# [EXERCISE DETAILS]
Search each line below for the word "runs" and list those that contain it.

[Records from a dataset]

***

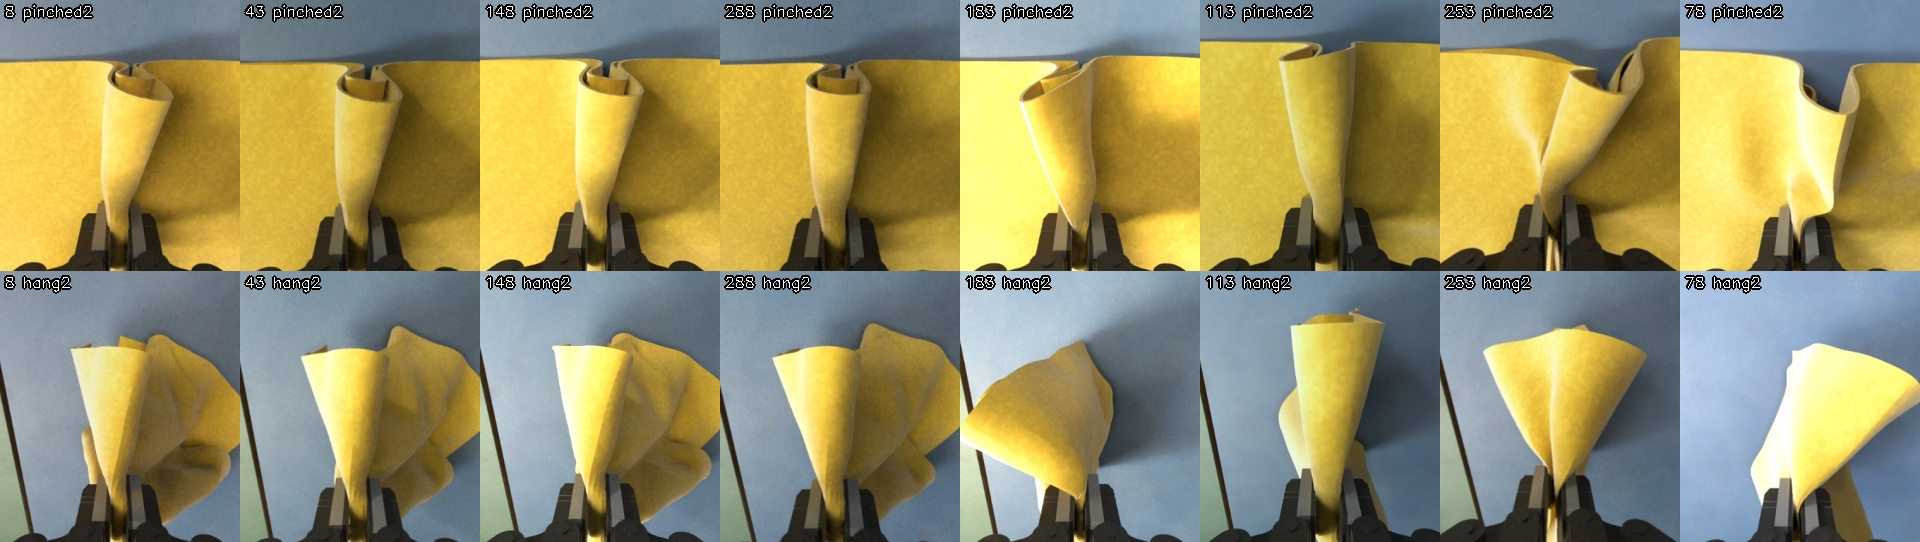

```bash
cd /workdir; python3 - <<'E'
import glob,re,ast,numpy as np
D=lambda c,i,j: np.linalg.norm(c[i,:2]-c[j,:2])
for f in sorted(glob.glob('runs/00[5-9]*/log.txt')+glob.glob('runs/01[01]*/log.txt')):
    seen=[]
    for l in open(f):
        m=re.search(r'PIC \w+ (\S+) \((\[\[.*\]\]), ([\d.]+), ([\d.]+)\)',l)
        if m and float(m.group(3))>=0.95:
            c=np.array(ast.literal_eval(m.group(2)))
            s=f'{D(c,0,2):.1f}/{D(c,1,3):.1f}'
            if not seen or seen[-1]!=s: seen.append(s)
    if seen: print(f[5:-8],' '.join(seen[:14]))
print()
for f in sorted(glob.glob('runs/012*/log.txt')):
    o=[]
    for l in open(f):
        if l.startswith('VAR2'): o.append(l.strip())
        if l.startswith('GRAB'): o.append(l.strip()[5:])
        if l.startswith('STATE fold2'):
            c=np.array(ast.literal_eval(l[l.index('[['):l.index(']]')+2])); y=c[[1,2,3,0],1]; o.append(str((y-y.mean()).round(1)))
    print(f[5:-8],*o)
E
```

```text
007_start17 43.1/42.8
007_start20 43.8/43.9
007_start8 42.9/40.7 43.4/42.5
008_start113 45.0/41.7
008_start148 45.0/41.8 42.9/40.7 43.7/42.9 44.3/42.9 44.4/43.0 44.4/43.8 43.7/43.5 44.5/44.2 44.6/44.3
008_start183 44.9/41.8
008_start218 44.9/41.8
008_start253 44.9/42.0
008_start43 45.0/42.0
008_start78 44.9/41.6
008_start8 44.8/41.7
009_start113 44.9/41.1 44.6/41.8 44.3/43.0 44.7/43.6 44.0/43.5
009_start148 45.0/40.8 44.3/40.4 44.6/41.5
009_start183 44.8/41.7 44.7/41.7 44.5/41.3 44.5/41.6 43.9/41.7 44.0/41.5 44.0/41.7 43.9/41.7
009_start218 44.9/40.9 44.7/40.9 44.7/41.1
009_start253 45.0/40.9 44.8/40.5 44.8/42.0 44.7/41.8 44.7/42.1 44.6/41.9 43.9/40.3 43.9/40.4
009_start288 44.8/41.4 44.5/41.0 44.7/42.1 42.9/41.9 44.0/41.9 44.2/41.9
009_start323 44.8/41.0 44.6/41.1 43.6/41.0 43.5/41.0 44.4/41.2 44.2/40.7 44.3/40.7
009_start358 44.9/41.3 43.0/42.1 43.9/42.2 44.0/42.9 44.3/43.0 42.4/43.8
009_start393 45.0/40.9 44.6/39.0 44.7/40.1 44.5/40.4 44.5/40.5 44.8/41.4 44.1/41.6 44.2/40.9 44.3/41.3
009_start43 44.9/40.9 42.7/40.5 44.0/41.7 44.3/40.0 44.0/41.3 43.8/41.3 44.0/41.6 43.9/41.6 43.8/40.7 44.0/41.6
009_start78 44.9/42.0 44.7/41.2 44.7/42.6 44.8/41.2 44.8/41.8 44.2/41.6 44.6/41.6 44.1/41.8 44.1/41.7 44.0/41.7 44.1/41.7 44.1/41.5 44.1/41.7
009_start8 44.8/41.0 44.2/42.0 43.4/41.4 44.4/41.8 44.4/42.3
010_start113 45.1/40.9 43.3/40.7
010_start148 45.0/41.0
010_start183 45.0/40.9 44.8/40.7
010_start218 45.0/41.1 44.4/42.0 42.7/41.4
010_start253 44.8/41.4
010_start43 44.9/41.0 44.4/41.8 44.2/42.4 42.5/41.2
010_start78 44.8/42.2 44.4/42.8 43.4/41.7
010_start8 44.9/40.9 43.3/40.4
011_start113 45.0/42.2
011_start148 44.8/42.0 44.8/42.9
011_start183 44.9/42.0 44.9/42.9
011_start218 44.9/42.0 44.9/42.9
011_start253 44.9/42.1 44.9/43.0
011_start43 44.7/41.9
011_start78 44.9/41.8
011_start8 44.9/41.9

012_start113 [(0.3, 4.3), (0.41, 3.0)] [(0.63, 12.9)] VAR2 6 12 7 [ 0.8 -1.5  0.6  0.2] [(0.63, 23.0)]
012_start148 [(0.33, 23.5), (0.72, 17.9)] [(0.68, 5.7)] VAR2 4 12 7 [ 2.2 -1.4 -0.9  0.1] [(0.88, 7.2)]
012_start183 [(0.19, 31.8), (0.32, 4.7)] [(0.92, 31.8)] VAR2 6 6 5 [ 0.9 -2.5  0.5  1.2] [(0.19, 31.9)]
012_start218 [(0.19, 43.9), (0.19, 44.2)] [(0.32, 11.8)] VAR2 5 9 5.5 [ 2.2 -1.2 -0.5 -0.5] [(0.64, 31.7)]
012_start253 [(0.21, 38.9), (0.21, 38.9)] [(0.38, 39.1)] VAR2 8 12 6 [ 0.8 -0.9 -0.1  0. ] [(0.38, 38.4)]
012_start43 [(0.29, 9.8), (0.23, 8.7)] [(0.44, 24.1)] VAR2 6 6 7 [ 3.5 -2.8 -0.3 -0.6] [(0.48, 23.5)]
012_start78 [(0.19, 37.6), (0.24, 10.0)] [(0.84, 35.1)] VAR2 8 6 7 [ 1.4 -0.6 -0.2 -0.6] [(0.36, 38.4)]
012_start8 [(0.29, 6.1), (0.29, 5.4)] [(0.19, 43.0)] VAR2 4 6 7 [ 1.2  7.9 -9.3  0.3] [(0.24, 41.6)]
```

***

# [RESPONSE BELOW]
for f in sorted(glob.glob('runs/00[5-9]*/log.txt')+glob.glob('runs/01[01]*/log.txt')):
for f in sorted(glob.glob('runs/012*/log.txt')):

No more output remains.